Если он надеялся, что она покраснеет, он этого не дождался. Вместо этого она дерзко посмотрела ему прямо в глаза. Он заметил, что алые контуры его губ были смазаны, а сурьма вокруг глаз кое-где смыта, словно слезами.
В комнату продефелировала Фейм, на ней был какой-то непостижимый, но порочный пеньюар, плавно подошла, обняла Рен за талию, и девушки прильнули друг к другу в несомненно очаровательной живой картине.
— Просто не могу не приходить, — прошептала Рен, ... ты разрушила мою шаблонную буржуазную сексуальность. Что мне делать?

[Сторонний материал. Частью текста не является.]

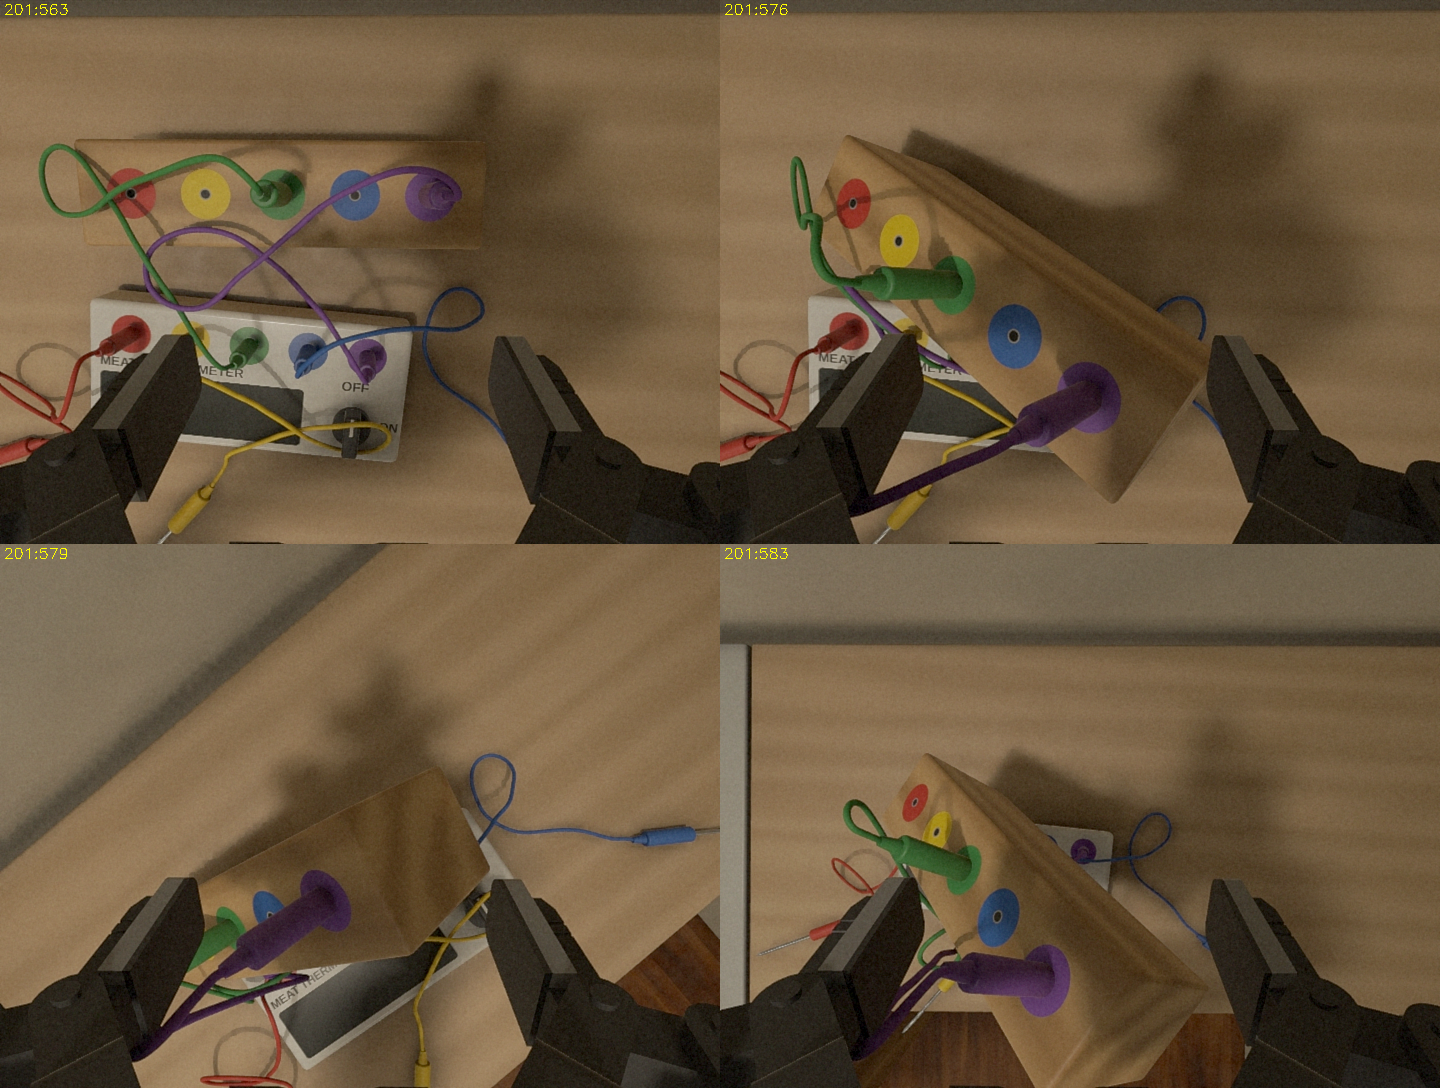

Приехав на запад в поисках Ацтлана, мифической прародины мексиканцев, которая, как она верила, находилась где-то в пределах Четырех Углов, Рен нашла больше, чем надеялась. Наверное, слишком много. Она выглядела, как солдат, вернувшийся после затяжной кампании, во время которой не единожды возникали вопросы жизни и смерти — ее собственной и других людей, иногда получалась смесь, из-за которой она страдала бессонницей, и иногда это бессмысленно пугало Фрэнка.
Он был поверхностно знаком с краем Манко и МакЭлмо, но не имел особого представления о его древнем прошлом.
— Ну, Фрэнк, оно достаточно... несчастливое — вот лучшее слово, которое можно здесь применить.
— Ты сейчас не о Мормонах, полагаю.
—Это достаточно галлюцинаторный и жестокий регион, неудивительно, что Мормонам он показался подходящим для того, чтобы здесь поселиться, но он намного древнее — тринадцатый век в любом случае. Вероятно, здесь жили десятки тысяч людей, они населяли весь этот регион, были успешными и креативными, а потом вдруг, за одно поколение — за сутки, как это обычно бывает — они убежали в паническом ужасе, взобрались на самые крутые скалы, какие только смогли найти, и построили такие укрепления, какие только знали, чтобы защититься от...ну, от чего-то.
— В Юте есть истории, — вспомнил Фрэнк, — о других племенах, я такие слышал.
Она пожала плечами:
— Набеги с севера — сначала охотники, потом — полноценное вторжение, они привезли с собой вещи и семьи. Наверное, так. Но кроме того есть что-то еще. Вот.
У нее были стопки фотографий, в основном снимки девочки-скаута, над каньонами и внутри них, на скале вырезаны изображения существ, не известных Фрэнку.
— Что за... черт?
Нарисованы и вырезаны люди с крыльями... человеческие тела с головами змей и ящериц, над ними размытые призраки, парящие в том, что должно было изображать огонь, на том, что должно было изображать небо.